Book description
Hoxton today is one of the most fashionable parts of inner London,
yet before the Blitz, it was the capital's most notorious slum area.
It was London's busiest market for stolen goods, the centre of the
pickpocket trade, home to a razor gang that terrorised racecourses all
over southern England. Its main thoroughfare, Hoxton Street, was known
also as the roughest street in Britain.
But among the people born there in its heyday was Bryan Magee,
journalist, academic, philosopher, radio and television broadcaster
and Member of Parliament. For him it was home, for his first nine
years, until he became an evacuee on the outbreak of war. In this
moving and beautifully written book he recalls the vanished world of
his childhood and brings it to life again in all its drama and surprise.
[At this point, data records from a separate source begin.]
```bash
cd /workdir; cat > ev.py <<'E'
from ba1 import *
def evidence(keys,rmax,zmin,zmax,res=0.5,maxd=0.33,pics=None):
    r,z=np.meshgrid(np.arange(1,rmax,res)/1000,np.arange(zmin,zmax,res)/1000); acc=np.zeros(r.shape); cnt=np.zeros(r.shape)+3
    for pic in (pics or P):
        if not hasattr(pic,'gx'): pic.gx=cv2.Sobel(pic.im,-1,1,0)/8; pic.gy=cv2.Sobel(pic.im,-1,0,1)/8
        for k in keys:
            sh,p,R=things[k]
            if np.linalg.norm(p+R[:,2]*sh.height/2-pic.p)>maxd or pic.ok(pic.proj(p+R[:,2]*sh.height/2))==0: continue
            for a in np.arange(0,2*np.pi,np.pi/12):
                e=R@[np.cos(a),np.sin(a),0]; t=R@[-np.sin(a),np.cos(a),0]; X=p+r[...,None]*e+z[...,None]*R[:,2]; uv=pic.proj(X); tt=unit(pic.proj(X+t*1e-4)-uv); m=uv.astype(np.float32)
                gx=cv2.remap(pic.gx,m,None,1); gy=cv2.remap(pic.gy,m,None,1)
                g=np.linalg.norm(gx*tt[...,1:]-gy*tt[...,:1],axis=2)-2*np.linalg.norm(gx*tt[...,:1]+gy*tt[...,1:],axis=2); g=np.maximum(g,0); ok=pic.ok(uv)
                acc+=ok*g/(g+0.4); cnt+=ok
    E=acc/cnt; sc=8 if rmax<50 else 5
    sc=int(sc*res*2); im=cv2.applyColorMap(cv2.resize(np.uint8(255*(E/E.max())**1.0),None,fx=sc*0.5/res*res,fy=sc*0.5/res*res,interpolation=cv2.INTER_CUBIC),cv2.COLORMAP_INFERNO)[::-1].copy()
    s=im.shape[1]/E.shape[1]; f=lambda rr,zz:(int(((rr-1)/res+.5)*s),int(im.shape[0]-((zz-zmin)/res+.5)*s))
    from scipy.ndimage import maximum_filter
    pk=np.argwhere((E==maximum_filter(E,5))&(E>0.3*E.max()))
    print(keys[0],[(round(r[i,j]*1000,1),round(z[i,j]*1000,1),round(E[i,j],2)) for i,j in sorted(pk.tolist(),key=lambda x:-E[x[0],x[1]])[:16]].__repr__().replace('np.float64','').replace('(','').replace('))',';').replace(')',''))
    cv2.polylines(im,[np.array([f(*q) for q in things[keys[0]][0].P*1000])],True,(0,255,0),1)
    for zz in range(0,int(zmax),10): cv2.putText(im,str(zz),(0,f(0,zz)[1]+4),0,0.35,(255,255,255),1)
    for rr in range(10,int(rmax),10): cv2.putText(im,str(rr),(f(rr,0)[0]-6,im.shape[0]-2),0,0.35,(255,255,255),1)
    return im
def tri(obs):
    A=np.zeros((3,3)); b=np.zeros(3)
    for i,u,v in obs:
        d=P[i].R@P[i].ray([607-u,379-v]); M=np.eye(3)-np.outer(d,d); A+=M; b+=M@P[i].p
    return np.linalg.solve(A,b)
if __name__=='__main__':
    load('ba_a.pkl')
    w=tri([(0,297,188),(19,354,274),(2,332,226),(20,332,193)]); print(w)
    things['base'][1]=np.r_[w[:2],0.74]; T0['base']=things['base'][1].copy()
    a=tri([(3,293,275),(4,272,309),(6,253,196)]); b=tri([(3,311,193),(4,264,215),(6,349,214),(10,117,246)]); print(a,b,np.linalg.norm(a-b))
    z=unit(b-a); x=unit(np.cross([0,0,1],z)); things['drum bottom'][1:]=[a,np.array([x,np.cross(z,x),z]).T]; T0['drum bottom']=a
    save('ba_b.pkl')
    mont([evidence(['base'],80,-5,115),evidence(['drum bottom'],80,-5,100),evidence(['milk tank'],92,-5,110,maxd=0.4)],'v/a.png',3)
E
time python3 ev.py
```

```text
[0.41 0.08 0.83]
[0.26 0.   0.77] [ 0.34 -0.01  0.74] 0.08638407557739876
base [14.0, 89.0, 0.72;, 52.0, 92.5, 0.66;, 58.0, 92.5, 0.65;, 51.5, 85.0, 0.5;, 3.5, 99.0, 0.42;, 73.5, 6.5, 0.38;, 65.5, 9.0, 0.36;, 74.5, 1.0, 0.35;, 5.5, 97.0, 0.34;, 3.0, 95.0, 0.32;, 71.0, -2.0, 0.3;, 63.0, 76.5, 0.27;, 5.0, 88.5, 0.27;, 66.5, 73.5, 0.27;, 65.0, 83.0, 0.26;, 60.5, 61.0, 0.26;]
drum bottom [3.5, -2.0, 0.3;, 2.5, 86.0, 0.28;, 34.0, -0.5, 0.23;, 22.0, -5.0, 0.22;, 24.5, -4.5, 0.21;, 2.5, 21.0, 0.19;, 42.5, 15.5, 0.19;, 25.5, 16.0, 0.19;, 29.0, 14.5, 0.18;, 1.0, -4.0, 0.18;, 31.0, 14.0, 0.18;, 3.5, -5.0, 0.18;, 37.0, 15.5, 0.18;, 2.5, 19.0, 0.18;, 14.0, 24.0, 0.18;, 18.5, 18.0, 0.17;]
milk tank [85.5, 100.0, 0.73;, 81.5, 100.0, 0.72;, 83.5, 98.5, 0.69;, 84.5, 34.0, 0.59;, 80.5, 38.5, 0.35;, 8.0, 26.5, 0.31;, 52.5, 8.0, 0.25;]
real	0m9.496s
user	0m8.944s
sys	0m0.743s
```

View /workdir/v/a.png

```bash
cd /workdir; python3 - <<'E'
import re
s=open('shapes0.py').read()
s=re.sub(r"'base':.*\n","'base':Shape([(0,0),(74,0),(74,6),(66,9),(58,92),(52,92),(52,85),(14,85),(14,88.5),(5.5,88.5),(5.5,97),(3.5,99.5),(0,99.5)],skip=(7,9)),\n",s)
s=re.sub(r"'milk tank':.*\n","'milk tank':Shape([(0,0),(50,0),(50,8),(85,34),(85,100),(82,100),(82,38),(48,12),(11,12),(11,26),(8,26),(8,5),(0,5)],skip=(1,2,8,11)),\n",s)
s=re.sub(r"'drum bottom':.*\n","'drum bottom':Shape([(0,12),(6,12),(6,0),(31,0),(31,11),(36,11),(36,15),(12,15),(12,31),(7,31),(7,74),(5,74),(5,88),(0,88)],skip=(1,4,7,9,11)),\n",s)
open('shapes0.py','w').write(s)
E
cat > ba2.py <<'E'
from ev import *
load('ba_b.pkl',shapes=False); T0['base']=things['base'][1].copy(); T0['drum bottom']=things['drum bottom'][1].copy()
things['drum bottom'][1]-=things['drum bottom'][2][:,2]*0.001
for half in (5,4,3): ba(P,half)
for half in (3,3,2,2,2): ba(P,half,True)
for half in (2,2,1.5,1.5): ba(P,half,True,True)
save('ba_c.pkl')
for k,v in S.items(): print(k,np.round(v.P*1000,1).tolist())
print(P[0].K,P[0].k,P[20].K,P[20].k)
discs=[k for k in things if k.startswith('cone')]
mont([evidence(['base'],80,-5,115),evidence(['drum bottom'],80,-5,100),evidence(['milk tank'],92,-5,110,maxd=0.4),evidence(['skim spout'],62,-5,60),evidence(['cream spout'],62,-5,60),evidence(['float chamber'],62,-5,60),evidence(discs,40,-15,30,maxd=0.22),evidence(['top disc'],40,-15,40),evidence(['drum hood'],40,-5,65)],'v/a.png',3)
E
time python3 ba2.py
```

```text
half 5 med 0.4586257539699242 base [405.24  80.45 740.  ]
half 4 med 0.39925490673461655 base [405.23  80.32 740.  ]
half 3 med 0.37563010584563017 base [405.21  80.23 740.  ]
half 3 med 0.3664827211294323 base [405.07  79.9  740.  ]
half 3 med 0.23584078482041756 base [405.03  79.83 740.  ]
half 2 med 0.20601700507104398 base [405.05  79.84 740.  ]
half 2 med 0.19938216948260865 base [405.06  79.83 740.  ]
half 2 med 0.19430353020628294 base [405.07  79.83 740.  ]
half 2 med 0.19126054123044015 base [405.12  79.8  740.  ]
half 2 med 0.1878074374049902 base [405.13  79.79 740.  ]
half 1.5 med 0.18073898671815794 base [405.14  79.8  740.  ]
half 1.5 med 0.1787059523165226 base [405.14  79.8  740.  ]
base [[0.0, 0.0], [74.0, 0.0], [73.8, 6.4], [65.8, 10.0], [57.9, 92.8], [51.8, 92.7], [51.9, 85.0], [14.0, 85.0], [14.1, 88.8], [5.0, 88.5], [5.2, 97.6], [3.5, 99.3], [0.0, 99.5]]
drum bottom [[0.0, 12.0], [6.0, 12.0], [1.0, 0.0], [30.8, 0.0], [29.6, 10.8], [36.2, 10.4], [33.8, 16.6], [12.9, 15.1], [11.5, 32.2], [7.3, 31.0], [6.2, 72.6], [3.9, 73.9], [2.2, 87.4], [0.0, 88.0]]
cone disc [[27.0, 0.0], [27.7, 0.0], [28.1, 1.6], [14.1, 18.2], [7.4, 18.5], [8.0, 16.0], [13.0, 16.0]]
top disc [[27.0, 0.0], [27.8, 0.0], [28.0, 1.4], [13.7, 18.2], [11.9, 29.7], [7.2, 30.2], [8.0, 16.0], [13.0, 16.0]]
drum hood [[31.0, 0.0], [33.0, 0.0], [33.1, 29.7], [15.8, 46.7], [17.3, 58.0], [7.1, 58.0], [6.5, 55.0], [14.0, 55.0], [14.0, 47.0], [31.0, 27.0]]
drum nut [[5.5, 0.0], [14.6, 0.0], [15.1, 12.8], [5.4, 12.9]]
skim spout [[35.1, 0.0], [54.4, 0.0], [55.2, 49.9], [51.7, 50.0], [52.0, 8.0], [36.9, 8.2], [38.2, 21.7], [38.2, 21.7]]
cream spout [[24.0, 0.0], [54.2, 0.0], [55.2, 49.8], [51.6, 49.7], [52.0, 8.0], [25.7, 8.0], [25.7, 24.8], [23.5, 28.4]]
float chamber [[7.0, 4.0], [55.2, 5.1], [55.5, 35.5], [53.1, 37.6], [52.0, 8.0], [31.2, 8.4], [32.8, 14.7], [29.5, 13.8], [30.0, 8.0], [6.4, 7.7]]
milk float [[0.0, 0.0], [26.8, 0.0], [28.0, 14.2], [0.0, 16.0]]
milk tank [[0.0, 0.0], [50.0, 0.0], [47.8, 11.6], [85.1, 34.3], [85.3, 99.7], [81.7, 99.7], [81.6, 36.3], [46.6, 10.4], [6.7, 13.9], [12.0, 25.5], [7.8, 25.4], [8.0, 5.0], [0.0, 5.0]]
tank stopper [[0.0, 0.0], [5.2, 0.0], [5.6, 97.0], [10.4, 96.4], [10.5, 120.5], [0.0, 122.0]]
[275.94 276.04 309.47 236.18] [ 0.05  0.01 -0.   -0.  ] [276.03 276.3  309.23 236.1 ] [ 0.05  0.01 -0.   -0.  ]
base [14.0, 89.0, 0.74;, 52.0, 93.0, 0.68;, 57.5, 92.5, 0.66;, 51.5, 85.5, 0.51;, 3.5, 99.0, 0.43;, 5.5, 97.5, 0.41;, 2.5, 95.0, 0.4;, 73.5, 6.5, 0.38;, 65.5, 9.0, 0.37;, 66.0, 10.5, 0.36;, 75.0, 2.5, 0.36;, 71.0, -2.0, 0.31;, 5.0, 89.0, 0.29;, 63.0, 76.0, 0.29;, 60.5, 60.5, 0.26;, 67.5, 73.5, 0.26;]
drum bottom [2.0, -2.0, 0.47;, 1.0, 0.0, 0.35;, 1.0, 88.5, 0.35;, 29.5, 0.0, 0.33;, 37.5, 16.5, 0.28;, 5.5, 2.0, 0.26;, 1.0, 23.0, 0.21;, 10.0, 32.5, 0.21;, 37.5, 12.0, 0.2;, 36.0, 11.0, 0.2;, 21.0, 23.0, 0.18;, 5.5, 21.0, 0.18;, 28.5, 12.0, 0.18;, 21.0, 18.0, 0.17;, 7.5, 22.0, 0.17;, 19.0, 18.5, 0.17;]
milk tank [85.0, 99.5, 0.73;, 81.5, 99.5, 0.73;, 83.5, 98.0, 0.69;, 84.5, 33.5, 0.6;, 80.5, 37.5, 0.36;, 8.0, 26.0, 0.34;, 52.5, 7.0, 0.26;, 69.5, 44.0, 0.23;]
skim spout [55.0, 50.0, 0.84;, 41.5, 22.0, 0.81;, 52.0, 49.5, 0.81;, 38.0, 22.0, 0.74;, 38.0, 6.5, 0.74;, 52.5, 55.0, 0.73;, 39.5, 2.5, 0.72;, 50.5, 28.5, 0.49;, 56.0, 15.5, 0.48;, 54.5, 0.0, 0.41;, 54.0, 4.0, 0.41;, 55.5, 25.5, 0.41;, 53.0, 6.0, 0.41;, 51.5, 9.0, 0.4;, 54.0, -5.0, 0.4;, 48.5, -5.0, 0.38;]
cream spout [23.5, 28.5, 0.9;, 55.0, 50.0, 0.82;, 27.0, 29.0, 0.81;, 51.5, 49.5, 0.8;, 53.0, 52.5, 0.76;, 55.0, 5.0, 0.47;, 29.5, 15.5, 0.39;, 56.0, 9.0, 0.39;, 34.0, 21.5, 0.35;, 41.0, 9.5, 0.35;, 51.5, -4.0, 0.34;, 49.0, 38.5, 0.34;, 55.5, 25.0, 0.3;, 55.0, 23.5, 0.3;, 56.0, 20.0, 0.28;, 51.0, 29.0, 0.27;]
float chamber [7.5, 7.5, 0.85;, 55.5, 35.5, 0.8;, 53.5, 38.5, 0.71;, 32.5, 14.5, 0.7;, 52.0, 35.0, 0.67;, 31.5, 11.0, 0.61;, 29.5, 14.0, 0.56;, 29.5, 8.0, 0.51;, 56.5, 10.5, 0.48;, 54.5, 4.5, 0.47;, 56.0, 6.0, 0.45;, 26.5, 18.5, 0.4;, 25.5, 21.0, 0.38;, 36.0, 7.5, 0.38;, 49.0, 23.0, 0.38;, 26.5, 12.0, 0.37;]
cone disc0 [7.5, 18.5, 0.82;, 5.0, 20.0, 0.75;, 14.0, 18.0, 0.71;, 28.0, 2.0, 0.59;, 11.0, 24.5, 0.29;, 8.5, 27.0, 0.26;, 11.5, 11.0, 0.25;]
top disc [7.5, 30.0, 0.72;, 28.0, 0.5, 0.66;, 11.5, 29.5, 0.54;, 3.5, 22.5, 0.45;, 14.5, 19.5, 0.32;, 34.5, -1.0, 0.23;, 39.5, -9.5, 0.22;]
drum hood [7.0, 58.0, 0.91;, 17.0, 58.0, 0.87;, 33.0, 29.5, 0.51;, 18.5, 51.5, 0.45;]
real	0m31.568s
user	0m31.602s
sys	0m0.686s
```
Bryan Magee has had a many-sided career. In the 1960s and 70s he
worked in broadcasting, as a current affairs reporter on ITV and a
critic of the arts on BBC Radio 3. At one time he taught philosophy at
Oxford, where he was a tutor at Balliol College. His best remembered
television programmes are two long series about philosophy: for the
first he was awarded the Silver Medal of the Royal Television Society,
while the book he based on the second was a bestseller. From 1974 to
1983 he was Member of Parliament for Leyton, first as Labour, then as a
Social Democrat. He is now a full-time author and this book is his
twentieth. The others have been translated, altogether, into more than
20 languages.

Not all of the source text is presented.